EXAMEN EN COMMISSION

Réunie le mercredi 15 mai 2024 sous la présidence de M. Claude Raynal, président, la commission a entendu une communication de M. Christian Bilhac, rapporteur spécial, sur la Cour nationale du droit d'asile (CNDA).

M. Christian Bilhac, rapporteur spécial. - « La juridiction du chaos du monde », c'est en ces termes que le président de la Cour nationale du droit d'asile (CNDA), Mathieu Herondart désigne cette juridiction.

La CNDA est une juridiction encore plutôt neuve puisqu'elle a été créée en 2007, mais elle est issue d'un héritage ancien en faisant suite à la Commission de recours des réfugiés, créée par un amendement parlementaire en 1952, dans le même temps que l'Office français de protection des réfugiés et apatrides (Ofpra). Elle occupe une place singulière dans le paysage juridictionnel français dans la mesure où il s'agit d'une juridiction administrative nationale chargée, en partie, d'appliquer les stipulations d'une convention internationale, à savoir la Convention de Genève de 1951 relative au statut des réfugiés. Sa place est aussi originale au niveau européen en ce qu'il n'existe que très peu de juridictions entièrement dédiées au contentieux de l'asile, si ce n'est en Irlande et au Danemark.

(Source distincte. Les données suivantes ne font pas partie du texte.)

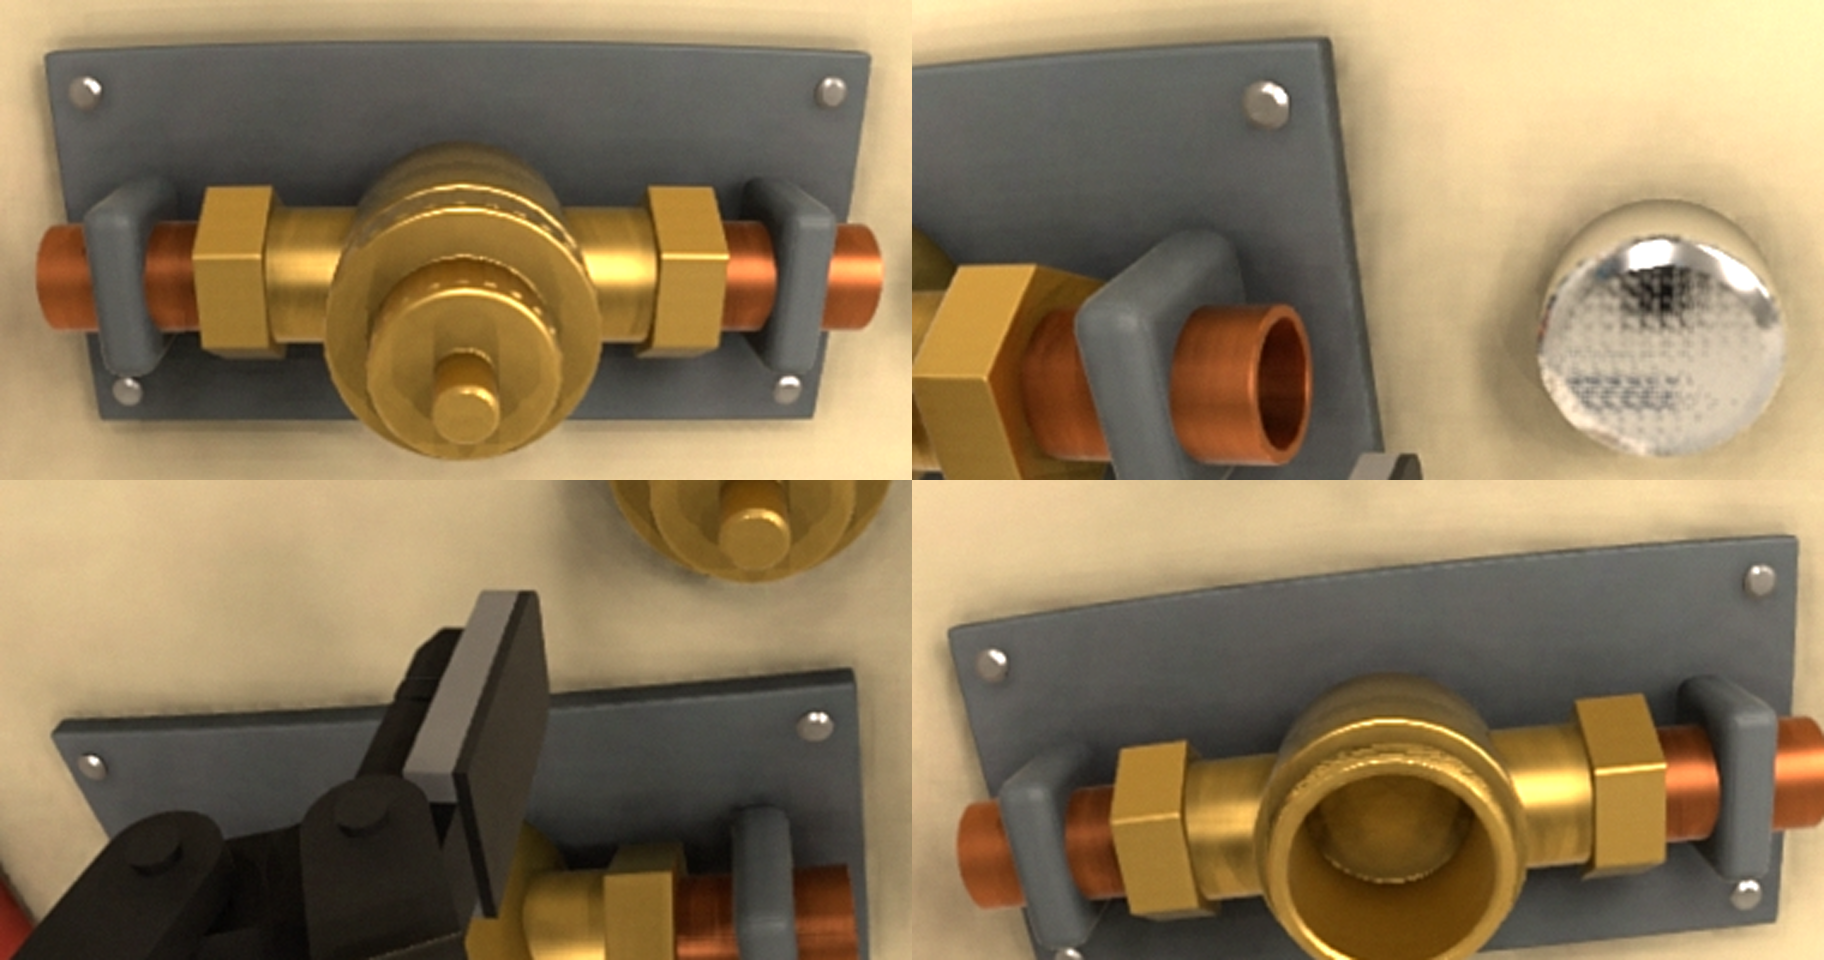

Des diverses auditions que j'ai menées au cours de ces derniers mois, je voudrais partager avec vous quelques brèves remarques. Tout d'abord, il s'agit d'une juridiction plutôt performante. Depuis 2021, la CNDA a été saisie chaque année de plus de 60 000 recours. Par comparaison, la Cour européenne des droits de l'homme (CEDH) a été saisie en 2022 de 45 000recours. La CNDA a aussi de fortes capacités de jugement puisqu'elle rend plus de 66 000 décisions par an depuis 2021, si bien que son taux de couverture est excédentaire, ce qui veut dire qu'elle juge plus d'affaires que le nombre de recours introduits sur l'année. Aussi, la Cour connaît un niveau historiquement bas de ses stocks d'affaires.

Les délais de jugement se sont quant à eux nettement améliorés : le délai moyen global constaté est actuellement de 6 mois et 3 jours pour 2023, alors qu'il est, par exemple, de l'ordre de 9 mois devant les tribunaux administratifs.

Bien sûr, la situation n'est pas parfaite. En effet, le délai de cinq semaines fixé par le législateur en 2015 pour les procédures accélérées est loin d'être atteint. Pour ma part, je doute qu'il soit réalisable dans les faits, à raison notamment des délais nécessaires au respect du caractère contradictoire de la procédure et au temps requis pour trouver des interprètes et des avocats.

Le délai de cinq mois pour les procédures normales est, quant à lui, quasiment respecté, à un mois près. Ce mois représente toutefois d'importantes masses budgétaires puisque, selon les informations transmises par la direction générale des étrangers en France (DGEF), le coût mensuel moyen de la prise en charge des demandeurs d'asile en attente d'une décision de la CNDA s'élève à 91 millions d'euros, hors dépenses de santé et de scolarisation d'enfants. Réduire les délais, c'est aussi améliorer les dépenses publiques. Il existe donc des marges de progression, mais je tenais toutefois à insister sur ces aspects positifs.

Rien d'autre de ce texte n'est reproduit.